JEMBER: Aksi unjuk rasa digelar ratusan petani dan nelayan di depan tambak udang milik PT Bumi Subur di tepi muara perairan laut selatan, Pantai Paseban, Kecamatan Kencong, Jember, Jawa Timur, Rabu 11 November 2020.
Massa datang dengan mengendari motor dan mobil bak terbuka.

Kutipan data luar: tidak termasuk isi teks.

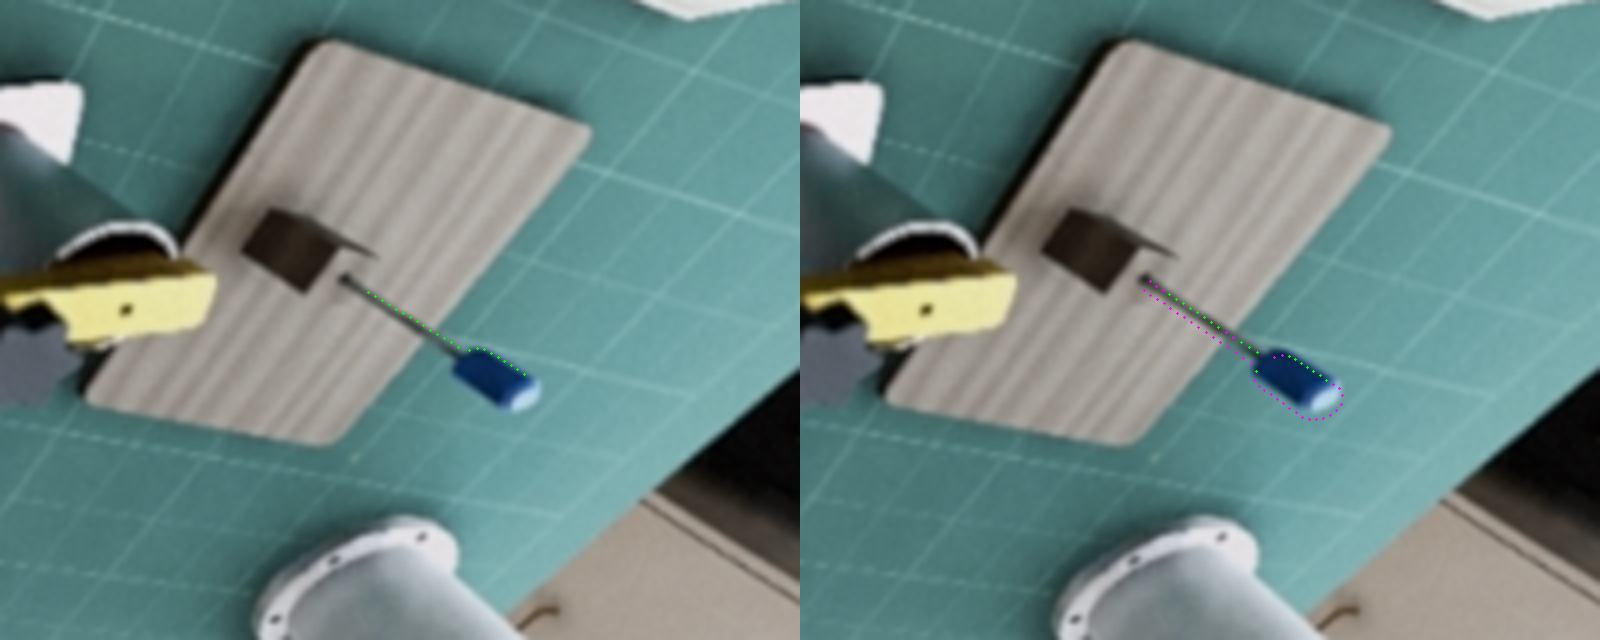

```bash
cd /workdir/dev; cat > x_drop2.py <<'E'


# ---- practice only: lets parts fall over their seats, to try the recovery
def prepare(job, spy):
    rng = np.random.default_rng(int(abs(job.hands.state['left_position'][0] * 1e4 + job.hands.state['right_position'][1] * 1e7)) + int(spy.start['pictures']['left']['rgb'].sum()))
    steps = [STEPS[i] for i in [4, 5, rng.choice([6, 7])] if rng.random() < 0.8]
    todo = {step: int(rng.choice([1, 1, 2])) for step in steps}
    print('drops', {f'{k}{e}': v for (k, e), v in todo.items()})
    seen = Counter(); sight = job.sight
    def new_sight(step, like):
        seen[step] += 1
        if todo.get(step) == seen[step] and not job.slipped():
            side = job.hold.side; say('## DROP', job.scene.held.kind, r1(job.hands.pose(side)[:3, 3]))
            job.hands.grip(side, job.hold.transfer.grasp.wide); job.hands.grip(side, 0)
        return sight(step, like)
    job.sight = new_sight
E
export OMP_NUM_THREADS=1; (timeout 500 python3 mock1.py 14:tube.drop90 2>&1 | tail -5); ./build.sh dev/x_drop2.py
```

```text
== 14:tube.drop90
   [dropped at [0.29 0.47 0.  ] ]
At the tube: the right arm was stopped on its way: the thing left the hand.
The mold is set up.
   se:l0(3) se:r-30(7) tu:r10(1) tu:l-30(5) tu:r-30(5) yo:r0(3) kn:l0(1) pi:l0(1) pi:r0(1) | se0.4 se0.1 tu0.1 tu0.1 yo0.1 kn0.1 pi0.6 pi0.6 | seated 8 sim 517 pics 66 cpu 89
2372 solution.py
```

Mereka menggelar orasi mengecam limbah tambak yang dibuang ke laut karena menyebabkan pencemaran dan berpengaruh terhadap menurunya hasil tangkapan ikan nelayan.
“Akibat limbah tambak dibuang ke muara memicu pencemaran dan menyebabkan hasil tangkapan ikan menurun drastis, “ ujar Rendi, salah satu nelayan yang ikut berunjuk rasa.
Selain persoalan limbah, massa juga menyampikan tuntutan mengenai segera dilakukannya normalisasi sungai menuju muara. Terutama pelebaran sungai di bawah jembatan agar aliran sungai tidak meluap ke area persawahan.
“Saat turun hujan petani dirugikan, karena air meluap yang membuat swah terendam air, “ ucapnya.
Sementara Asmin Halid, Manager Tambak Udang PT Bumi Subur berjanji akan memenuhi tuntutan pengunjukrasa, terkait instalasi pengolahan air limbah.
“Kami kini telah melakukan beberapa tahapan dan berkoordinasi dengan Dinas Lingkungan Hidup untuk menata kembali instalasi, “ janjinya.